After high school Chamberlain went to Barnard College, where she earned an undergraduate degree in anthropology in 2012. She worked as a paralegal at a firm before landing a position in 2015 with the Legal Aid Society’s health law unit. Working with clients who were sorting out issues related to Medicaid changed her view of what law can do for people, she said.

“Pretty much every client I had would call and say, ‘Thank you for dealing with this issue. I’m also having a problem with my food stamps.’ Or ‘I’m also having an issue with my apartment.’ Or ‘I’m having an immigration problem, can you help?’ It was really incredible to be able to say, ‘Yes, we actually do that too,’” she said.

She enrolled in Fordham Law two years later, and this spring, she will graduate as one of the school’s prestigious Stein Scholars. Pending her passing of the New York State Bar Exam, she will return to the Legal Aid Society in the fall to work in the organization’s housing rights unit.

“I wanted to stay in New York City, and I wanted to do something that would really make an immediate impact in people’s lives, so housing law actually stood out as a realm where you can do that as a brand new law grad,” she said, noting parallels to her work with Medicaid recipients.

“It ended up being a logical conclusion to this path that I’d taken, because even though it’s not health related, it is in a way, right? Because if you’re not healthy, it’s harder to find a place to live.”

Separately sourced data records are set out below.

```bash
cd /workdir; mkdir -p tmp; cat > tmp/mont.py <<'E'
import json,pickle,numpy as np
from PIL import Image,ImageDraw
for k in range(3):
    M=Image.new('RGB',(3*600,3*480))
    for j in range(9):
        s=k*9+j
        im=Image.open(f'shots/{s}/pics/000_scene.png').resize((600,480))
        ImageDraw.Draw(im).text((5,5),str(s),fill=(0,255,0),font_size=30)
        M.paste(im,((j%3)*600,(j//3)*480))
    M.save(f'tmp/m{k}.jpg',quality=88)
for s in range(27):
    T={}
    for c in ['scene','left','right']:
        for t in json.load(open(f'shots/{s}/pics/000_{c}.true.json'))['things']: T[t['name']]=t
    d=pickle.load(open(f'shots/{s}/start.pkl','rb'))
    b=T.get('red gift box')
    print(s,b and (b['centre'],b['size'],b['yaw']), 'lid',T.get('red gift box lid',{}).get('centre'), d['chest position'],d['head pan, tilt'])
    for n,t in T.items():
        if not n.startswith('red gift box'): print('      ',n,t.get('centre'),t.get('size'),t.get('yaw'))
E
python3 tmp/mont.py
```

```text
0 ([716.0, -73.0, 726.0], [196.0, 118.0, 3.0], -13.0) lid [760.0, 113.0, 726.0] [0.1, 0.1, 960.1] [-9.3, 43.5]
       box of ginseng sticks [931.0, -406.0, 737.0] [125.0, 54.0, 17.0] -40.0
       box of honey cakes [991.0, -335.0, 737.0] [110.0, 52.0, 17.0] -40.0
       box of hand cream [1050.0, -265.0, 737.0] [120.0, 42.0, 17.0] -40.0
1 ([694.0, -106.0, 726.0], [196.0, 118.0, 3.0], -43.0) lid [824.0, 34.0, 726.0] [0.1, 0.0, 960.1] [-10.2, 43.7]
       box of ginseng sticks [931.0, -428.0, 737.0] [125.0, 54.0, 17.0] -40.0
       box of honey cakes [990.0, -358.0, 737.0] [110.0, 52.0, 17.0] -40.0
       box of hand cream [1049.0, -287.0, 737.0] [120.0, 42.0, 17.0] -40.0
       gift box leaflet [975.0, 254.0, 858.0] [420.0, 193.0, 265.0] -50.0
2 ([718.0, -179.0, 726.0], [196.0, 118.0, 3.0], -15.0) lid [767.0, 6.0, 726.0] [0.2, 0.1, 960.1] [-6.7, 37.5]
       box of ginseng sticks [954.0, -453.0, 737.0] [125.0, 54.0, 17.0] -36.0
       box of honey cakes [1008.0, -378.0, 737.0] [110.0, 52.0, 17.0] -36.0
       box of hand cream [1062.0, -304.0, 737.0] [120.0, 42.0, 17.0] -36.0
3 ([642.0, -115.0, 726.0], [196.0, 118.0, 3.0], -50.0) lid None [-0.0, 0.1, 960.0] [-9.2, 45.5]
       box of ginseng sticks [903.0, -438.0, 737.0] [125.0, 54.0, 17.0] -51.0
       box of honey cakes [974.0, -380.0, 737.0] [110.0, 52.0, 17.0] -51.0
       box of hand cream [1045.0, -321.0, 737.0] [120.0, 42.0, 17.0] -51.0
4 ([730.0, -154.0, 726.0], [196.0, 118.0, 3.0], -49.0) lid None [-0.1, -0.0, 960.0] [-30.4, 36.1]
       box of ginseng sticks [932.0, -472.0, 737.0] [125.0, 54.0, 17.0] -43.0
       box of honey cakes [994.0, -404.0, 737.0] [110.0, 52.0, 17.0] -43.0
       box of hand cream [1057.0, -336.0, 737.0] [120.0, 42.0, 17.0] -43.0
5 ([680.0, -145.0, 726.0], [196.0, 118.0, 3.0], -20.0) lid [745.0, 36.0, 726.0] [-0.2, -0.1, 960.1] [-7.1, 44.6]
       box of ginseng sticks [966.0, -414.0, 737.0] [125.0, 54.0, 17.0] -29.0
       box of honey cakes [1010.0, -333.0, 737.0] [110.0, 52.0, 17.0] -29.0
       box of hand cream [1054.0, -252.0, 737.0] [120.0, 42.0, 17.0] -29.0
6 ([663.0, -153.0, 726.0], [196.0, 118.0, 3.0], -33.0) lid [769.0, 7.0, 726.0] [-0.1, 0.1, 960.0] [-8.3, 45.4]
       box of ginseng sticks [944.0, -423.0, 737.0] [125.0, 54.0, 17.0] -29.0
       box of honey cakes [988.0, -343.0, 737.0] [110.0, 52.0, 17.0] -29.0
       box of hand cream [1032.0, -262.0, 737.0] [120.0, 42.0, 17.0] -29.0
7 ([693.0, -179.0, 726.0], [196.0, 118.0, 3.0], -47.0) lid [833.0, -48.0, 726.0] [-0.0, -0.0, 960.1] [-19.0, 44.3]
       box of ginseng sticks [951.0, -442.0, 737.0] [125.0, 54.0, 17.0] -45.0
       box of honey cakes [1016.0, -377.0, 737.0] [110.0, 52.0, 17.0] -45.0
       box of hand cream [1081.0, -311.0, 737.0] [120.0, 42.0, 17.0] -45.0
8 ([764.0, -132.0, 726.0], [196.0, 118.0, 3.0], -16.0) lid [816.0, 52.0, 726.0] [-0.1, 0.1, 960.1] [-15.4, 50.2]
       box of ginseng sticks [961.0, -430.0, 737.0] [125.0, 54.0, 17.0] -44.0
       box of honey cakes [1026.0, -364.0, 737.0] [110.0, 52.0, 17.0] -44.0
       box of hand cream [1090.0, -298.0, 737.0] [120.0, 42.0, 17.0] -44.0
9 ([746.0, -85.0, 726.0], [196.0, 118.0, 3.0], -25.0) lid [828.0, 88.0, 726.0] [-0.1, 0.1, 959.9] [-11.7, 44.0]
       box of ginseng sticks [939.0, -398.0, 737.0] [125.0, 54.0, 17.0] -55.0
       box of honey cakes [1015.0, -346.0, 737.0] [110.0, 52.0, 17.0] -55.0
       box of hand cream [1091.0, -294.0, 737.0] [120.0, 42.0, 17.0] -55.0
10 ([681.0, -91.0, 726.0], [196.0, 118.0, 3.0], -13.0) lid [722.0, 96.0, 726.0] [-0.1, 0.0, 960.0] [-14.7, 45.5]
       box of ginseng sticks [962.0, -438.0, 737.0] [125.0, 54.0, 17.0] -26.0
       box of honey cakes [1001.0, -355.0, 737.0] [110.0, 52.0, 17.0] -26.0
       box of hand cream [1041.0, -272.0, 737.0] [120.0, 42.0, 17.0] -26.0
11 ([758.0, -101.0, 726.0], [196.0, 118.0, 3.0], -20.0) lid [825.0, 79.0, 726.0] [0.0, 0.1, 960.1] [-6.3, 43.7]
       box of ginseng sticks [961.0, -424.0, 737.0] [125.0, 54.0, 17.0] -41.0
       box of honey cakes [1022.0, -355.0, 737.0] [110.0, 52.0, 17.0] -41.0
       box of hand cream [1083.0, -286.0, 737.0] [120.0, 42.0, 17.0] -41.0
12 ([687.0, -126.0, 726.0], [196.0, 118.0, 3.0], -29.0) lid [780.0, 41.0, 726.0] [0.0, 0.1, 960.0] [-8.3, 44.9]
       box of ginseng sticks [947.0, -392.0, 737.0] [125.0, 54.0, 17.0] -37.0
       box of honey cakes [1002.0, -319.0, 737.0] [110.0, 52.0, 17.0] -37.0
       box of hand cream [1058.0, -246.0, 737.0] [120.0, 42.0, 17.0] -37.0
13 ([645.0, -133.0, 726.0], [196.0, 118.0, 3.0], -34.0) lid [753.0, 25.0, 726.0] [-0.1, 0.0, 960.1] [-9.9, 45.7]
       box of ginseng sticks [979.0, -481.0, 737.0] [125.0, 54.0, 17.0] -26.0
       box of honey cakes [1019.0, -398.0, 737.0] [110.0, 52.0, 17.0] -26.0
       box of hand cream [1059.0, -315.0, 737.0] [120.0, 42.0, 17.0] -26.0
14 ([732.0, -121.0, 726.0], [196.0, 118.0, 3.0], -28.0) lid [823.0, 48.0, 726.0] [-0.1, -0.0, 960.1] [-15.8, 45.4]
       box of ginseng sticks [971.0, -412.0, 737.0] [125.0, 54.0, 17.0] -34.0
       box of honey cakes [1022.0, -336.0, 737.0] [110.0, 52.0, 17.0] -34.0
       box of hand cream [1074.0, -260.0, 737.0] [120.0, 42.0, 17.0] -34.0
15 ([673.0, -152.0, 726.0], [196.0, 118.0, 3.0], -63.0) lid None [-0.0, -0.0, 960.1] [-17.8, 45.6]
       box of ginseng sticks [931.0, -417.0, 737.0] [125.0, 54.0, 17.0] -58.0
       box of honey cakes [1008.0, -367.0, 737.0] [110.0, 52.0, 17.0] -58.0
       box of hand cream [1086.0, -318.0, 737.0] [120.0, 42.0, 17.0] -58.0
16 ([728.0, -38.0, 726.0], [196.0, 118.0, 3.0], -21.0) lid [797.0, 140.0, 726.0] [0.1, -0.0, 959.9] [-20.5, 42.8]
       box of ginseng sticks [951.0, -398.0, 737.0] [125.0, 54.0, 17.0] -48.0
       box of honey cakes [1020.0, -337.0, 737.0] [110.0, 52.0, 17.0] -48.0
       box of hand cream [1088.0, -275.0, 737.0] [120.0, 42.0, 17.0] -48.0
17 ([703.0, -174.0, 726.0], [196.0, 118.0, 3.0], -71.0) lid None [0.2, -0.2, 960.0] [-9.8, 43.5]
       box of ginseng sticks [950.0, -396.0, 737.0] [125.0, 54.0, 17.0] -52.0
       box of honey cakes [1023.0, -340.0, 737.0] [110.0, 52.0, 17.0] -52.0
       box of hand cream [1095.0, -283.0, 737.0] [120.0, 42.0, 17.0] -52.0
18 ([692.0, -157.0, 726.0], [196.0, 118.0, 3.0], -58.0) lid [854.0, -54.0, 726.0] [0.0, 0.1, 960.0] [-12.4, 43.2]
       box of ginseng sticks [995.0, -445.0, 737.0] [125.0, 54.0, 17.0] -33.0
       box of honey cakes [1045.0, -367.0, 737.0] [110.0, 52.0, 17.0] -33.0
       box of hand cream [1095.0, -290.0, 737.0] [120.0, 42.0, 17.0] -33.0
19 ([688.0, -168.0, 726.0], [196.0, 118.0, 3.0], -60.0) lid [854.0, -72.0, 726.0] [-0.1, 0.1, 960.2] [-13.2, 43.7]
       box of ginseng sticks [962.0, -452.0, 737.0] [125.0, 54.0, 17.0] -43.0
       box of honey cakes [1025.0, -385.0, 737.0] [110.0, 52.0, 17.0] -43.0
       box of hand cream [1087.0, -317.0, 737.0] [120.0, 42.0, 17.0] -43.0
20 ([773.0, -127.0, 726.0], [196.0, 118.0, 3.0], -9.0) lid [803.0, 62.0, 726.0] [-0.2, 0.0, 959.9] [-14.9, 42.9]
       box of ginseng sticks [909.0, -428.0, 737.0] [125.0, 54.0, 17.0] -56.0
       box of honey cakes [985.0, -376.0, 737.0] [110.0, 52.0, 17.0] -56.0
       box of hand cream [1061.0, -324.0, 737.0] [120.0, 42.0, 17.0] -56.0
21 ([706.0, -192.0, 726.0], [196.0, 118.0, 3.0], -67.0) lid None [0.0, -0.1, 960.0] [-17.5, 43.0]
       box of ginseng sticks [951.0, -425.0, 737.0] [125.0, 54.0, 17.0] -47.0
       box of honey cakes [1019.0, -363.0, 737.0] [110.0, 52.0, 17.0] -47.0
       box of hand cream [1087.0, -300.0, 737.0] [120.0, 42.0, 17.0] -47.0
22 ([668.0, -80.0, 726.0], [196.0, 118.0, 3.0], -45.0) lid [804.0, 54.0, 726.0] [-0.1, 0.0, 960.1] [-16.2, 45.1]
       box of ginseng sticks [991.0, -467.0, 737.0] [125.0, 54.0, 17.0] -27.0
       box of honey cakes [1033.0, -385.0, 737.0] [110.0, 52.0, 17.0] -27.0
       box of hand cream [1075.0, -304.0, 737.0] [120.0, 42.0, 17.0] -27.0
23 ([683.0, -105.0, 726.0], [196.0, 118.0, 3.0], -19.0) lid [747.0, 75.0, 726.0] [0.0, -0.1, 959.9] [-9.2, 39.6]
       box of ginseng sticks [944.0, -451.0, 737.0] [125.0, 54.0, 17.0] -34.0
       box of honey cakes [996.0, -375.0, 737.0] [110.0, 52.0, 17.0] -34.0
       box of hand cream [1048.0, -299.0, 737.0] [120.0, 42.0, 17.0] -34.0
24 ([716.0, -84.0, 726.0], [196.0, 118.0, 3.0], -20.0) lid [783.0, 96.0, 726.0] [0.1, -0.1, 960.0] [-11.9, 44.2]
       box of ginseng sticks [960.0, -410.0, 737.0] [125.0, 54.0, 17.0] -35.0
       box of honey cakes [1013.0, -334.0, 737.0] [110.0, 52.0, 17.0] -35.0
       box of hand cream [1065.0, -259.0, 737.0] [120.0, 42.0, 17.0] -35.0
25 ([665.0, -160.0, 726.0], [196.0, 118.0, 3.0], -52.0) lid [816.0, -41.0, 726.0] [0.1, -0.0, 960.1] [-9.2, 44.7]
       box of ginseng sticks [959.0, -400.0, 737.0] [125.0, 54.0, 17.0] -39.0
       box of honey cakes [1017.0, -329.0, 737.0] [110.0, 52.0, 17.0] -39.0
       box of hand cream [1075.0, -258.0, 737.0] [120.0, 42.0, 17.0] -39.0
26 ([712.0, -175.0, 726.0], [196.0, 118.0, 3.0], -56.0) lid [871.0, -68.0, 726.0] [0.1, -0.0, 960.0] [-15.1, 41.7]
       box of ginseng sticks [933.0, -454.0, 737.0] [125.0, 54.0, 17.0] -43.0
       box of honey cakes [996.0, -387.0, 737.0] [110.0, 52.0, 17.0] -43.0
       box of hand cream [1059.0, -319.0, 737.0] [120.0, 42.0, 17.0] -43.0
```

During her time at Fordham Law, Chamberlain worked for the Legislative and Policy Advocacy Clinic and for the first-year legal writing program as a teaching assistant. She also did a summer internship at for the Center for Reproductive Rights. In an article published last year in the Fordham Law Review, she argued for repealing a 2017 anti-sex-trafficking law called the Allow States and Victims to Fight Online Sex Trafficking Act. In addition to failing to protect victims of sex trafficking, she argued that it punishes adults seeking to engage in consensual sex work.

“It’s a really interesting issue because it does implicate a group of people that have been pretty consistently maligned by society. In my opinion, everyone deserves certain fundamental rights, and everyone deserves basic dignity,” she said.

Aisha Baruni, director of counseling and public interest scholars, said Chamberlain has had a tremendous impact on the Stein Scholars program since she started. Most recently, she created a guide that rising 2L students in the program can consult to get a better sense of what to expect.

“She didn’t just come and tell me, ‘This needs to be done, and you should do it.’ She just did it and distributed it among her classmates. If it were on Yelp, it would get five stars. It got raves,” she said.

“It’s just an incredible thing to do—to see something that would be helpful only to others, and wasn’t something that she needed at all, and to gather information from upper class Stein Scholars to try to make the experience better for 1Ls and 2Ls.”

Housing rights are human rights, Baruni noted, and Chamberlain’s dedication to improving life for those in underserved communities is particularly relevant in New York City.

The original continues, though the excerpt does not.